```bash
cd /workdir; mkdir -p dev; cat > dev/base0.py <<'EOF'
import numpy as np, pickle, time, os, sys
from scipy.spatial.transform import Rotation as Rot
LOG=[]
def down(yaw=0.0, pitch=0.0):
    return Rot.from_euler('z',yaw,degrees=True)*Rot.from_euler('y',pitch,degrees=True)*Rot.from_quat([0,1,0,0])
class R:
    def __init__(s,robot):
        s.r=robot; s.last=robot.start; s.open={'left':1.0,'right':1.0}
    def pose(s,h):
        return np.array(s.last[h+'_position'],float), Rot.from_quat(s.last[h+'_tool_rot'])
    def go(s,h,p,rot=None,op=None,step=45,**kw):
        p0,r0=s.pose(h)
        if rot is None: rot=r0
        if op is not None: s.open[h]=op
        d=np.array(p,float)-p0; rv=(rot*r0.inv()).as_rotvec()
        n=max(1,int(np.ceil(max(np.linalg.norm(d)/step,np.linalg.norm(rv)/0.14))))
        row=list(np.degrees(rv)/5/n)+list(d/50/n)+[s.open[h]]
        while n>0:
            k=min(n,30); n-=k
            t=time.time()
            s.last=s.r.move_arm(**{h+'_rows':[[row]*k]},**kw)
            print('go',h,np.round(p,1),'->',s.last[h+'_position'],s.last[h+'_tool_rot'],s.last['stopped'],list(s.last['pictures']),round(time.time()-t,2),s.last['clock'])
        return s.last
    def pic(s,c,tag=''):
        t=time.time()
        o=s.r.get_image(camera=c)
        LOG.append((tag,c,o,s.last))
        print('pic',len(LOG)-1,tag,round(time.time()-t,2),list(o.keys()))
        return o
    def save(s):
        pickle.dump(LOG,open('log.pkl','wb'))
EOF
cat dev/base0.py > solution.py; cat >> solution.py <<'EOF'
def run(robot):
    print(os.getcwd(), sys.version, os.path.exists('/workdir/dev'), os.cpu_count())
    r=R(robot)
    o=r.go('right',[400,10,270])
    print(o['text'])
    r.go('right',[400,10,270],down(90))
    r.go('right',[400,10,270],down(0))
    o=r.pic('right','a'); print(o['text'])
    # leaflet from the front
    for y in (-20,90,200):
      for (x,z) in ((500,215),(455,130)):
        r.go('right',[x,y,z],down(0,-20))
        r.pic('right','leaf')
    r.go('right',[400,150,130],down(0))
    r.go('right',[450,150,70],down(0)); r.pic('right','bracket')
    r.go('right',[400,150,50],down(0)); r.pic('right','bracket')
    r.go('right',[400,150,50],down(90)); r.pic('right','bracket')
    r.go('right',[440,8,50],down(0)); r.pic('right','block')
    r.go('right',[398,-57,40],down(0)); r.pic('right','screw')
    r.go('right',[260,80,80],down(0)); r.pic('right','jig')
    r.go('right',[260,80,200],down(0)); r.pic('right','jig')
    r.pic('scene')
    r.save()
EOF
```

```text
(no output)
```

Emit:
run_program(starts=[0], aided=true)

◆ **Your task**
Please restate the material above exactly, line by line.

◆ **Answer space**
```bash
cd /workdir; mkdir -p dev; cat > dev/base0.py <<'EOF'
import numpy as np, pickle, time, os, sys
from scipy.spatial.transform import Rotation as Rot
LOG=[]
def down(yaw=0.0, pitch=0.0):
    return Rot.from_euler('z',yaw,degrees=True)*Rot.from_euler('y',pitch,degrees=True)*Rot.from_quat([0,1,0,0])
class R:
    def __init__(s,robot):
        s.r=robot; s.last=robot.start; s.open={'left':1.0,'right':1.0}
    def pose(s,h):
        return np.array(s.last[h+'_position'],float), Rot.from_quat(s.last[h+'_tool_rot'])
    def go(s,h,p,rot=None,op=None,step=45,**kw):
        p0,r0=s.pose(h)
        if rot is None: rot=r0
        if op is not None: s.open[h]=op
        d=np.array(p,float)-p0; rv=(rot*r0.inv()).as_rotvec()
        n=max(1,int(np.ceil(max(np.linalg.norm(d)/step,np.linalg.norm(rv)/0.14))))
        row=list(np.degrees(rv)/5/n)+list(d/50/n)+[s.open[h]]
        while n>0:
            k=min(n,30); n-=k
            t=time.time()
            s.last=s.r.move_arm(**{h+'_rows':[[row]*k]},**kw)
            print('go',h,np.round(p,1),'->',s.last[h+'_position'],s.last[h+'_tool_rot'],s.last['stopped'],list(s.last['pictures']),round(time.time()-t,2),s.last['clock'])
        return s.last
    def pic(s,c,tag=''):
        t=time.time()
        o=s.r.get_image(camera=c)
        LOG.append((tag,c,o,s.last))
        print('pic',len(LOG)-1,tag,round(time.time()-t,2),list(o.keys()))
        return o
    def save(s):
        pickle.dump(LOG,open('log.pkl','wb'))
EOF
cat dev/base0.py > solution.py; cat >> solution.py <<'EOF'
def run(robot):
    print(os.getcwd(), sys.version, os.path.exists('/workdir/dev'), os.cpu_count())
    r=R(robot)
    o=r.go('right',[400,10,270])
    print(o['text'])
    r.go('right',[400,10,270],down(90))
    r.go('right',[400,10,270],down(0))
    o=r.pic('right','a'); print(o['text'])
    # leaflet from the front
    for y in (-20,90,200):
      for (x,z) in ((500,215),(455,130)):
        r.go('right',[x,y,z],down(0,-20))
        r.pic('right','leaf')
    r.go('right',[400,150,130],down(0))
    r.go('right',[450,150,70],down(0)); r.pic('right','bracket')
    r.go('right',[400,150,50],down(0)); r.pic('right','bracket')
    r.go('right',[400,150,50],down(90)); r.pic('right','bracket')
    r.go('right',[440,8,50],down(0)); r.pic('right','block')
    r.go('right',[398,-57,40],down(0)); r.pic('right','screw')
    r.go('right',[260,80,80],down(0)); r.pic('right','jig')
    r.go('right',[260,80,200],down(0)); r.pic('right','jig')
    r.pic('scene')
    r.save()
EOF
```

```text
(no output)
```

Emit:
run_program(starts=[0], aided=true)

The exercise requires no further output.